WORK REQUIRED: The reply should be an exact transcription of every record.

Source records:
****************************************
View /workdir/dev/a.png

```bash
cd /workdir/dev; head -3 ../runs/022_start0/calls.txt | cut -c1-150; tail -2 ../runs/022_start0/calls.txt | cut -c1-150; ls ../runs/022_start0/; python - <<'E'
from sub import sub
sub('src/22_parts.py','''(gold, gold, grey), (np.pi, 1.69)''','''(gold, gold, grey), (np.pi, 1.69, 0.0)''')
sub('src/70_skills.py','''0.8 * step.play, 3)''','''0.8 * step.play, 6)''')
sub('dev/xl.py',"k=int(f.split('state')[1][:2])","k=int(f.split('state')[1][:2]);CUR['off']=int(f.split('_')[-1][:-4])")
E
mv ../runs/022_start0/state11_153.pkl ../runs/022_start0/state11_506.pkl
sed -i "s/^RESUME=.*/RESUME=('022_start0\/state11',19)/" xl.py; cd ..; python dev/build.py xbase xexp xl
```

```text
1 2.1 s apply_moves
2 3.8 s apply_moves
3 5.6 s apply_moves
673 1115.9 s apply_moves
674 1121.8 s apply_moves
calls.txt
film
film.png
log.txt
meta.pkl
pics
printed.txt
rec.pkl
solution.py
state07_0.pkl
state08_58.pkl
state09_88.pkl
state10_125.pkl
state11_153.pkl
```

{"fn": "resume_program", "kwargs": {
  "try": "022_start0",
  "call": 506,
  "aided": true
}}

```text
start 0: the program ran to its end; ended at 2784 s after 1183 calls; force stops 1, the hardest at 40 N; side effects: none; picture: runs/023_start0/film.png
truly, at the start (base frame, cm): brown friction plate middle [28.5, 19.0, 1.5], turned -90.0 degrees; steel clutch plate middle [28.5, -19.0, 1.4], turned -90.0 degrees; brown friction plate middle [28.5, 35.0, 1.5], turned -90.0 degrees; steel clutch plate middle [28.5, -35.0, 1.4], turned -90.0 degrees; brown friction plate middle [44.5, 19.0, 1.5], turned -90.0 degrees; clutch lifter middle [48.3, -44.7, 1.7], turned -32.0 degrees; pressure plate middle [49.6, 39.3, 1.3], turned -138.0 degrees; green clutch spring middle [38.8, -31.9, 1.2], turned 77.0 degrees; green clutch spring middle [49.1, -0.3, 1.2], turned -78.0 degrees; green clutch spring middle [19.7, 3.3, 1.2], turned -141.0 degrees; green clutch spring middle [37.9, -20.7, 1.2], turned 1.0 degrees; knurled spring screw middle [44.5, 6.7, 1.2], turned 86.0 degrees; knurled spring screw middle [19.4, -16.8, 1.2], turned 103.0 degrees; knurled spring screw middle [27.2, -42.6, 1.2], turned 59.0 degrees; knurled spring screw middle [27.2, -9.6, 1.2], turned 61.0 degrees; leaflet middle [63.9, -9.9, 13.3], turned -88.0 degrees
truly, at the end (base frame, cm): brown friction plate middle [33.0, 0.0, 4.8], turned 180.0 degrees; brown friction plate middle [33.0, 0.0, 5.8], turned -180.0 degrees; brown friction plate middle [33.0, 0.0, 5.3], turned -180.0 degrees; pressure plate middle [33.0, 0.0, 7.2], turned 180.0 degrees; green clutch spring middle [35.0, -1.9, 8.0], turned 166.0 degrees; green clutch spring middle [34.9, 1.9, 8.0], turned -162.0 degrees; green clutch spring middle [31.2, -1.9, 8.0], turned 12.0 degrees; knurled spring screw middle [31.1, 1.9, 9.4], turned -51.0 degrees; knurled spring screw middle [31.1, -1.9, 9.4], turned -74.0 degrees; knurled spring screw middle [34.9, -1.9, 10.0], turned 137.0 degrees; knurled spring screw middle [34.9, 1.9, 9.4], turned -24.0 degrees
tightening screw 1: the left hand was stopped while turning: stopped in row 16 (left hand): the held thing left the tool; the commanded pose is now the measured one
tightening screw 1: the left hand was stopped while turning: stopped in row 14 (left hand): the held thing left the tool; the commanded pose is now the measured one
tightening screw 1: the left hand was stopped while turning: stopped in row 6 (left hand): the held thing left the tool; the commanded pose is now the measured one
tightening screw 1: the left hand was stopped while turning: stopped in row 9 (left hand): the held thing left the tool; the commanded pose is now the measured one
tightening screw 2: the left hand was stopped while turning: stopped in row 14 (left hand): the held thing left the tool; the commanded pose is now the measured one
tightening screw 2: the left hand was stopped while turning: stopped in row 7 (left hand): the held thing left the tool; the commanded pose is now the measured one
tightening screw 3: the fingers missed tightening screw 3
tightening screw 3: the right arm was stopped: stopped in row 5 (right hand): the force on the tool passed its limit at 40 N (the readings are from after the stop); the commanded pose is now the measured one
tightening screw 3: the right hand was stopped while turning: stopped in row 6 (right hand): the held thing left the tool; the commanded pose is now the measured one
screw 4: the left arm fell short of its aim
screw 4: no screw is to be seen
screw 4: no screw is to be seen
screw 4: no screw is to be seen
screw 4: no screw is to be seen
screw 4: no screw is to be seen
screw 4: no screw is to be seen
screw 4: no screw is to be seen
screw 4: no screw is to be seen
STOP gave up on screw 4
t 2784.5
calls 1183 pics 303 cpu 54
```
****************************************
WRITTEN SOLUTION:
View /workdir/dev/a.png

```bash
cd /workdir/dev; head -3 ../runs/022_start0/calls.txt | cut -c1-150; tail -2 ../runs/022_start0/calls.txt | cut -c1-150; ls ../runs/022_start0/; python - <<'E'
from sub import sub
sub('src/22_parts.py','''(gold, gold, grey), (np.pi, 1.69)''','''(gold, gold, grey), (np.pi, 1.69, 0.0)''')
sub('src/70_skills.py','''0.8 * step.play, 3)''','''0.8 * step.play, 6)''')
sub('dev/xl.py',"k=int(f.split('state')[1][:2])","k=int(f.split('state')[1][:2]);CUR['off']=int(f.split('_')[-1][:-4])")
E
mv ../runs/022_start0/state11_153.pkl ../runs/022_start0/state11_506.pkl
sed -i "s/^RESUME=.*/RESUME=('022_start0\/state11',19)/" xl.py; cd ..; python dev/build.py xbase xexp xl
```

```text
1 2.1 s apply_moves
2 3.8 s apply_moves
3 5.6 s apply_moves
673 1115.9 s apply_moves
674 1121.8 s apply_moves
calls.txt
film
film.png
log.txt
meta.pkl
pics
printed.txt
rec.pkl
solution.py
state07_0.pkl
state08_58.pkl
state09_88.pkl
state10_125.pkl
state11_153.pkl
```

{"fn": "resume_program", "kwargs": {
  "try": "022_start0",
  "call": 506,
  "aided": true
}}

```text
start 0: the program ran to its end; ended at 2784 s after 1183 calls; force stops 1, the hardest at 40 N; side effects: none; picture: runs/023_start0/film.png
truly, at the start (base frame, cm): brown friction plate middle [28.5, 19.0, 1.5], turned -90.0 degrees; steel clutch plate middle [28.5, -19.0, 1.4], turned -90.0 degrees; brown friction plate middle [28.5, 35.0, 1.5], turned -90.0 degrees; steel clutch plate middle [28.5, -35.0, 1.4], turned -90.0 degrees; brown friction plate middle [44.5, 19.0, 1.5], turned -90.0 degrees; clutch lifter middle [48.3, -44.7, 1.7], turned -32.0 degrees; pressure plate middle [49.6, 39.3, 1.3], turned -138.0 degrees; green clutch spring middle [38.8, -31.9, 1.2], turned 77.0 degrees; green clutch spring middle [49.1, -0.3, 1.2], turned -78.0 degrees; green clutch spring middle [19.7, 3.3, 1.2], turned -141.0 degrees; green clutch spring middle [37.9, -20.7, 1.2], turned 1.0 degrees; knurled spring screw middle [44.5, 6.7, 1.2], turned 86.0 degrees; knurled spring screw middle [19.4, -16.8, 1.2], turned 103.0 degrees; knurled spring screw middle [27.2, -42.6, 1.2], turned 59.0 degrees; knurled spring screw middle [27.2, -9.6, 1.2], turned 61.0 degrees; leaflet middle [63.9, -9.9, 13.3], turned -88.0 degrees
truly, at the end (base frame, cm): brown friction plate middle [33.0, 0.0, 4.8], turned 180.0 degrees; brown friction plate middle [33.0, 0.0, 5.8], turned -180.0 degrees; brown friction plate middle [33.0, 0.0, 5.3], turned -180.0 degrees; pressure plate middle [33.0, 0.0, 7.2], turned 180.0 degrees; green clutch spring middle [35.0, -1.9, 8.0], turned 166.0 degrees; green clutch spring middle [34.9, 1.9, 8.0], turned -162.0 degrees; green clutch spring middle [31.2, -1.9, 8.0], turned 12.0 degrees; knurled spring screw middle [31.1, 1.9, 9.4], turned -51.0 degrees; knurled spring screw middle [31.1, -1.9, 9.4], turned -74.0 degrees; knurled spring screw middle [34.9, -1.9, 10.0], turned 137.0 degrees; knurled spring screw middle [34.9, 1.9, 9.4], turned -24.0 degrees
tightening screw 1: the left hand was stopped while turning: stopped in row 16 (left hand): the held thing left the tool; the commanded pose is now the measured one
tightening screw 1: the left hand was stopped while turning: stopped in row 14 (left hand): the held thing left the tool; the commanded pose is now the measured one
tightening screw 1: the left hand was stopped while turning: stopped in row 6 (left hand): the held thing left the tool; the commanded pose is now the measured one
tightening screw 1: the left hand was stopped while turning: stopped in row 9 (left hand): the held thing left the tool; the commanded pose is now the measured one
tightening screw 2: the left hand was stopped while turning: stopped in row 14 (left hand): the held thing left the tool; the commanded pose is now the measured one
tightening screw 2: the left hand was stopped while turning: stopped in row 7 (left hand): the held thing left the tool; the commanded pose is now the measured one
tightening screw 3: the fingers missed tightening screw 3
tightening screw 3: the right arm was stopped: stopped in row 5 (right hand): the force on the tool passed its limit at 40 N (the readings are from after the stop); the commanded pose is now the measured one
tightening screw 3: the right hand was stopped while turning: stopped in row 6 (right hand): the held thing left the tool; the commanded pose is now the measured one
screw 4: the left arm fell short of its aim
screw 4: no screw is to be seen
screw 4: no screw is to be seen
screw 4: no screw is to be seen
screw 4: no screw is to be seen
screw 4: no screw is to be seen
screw 4: no screw is to be seen
screw 4: no screw is to be seen
screw 4: no screw is to be seen
STOP gave up on screw 4
t 2784.5
calls 1183 pics 303 cpu 54
```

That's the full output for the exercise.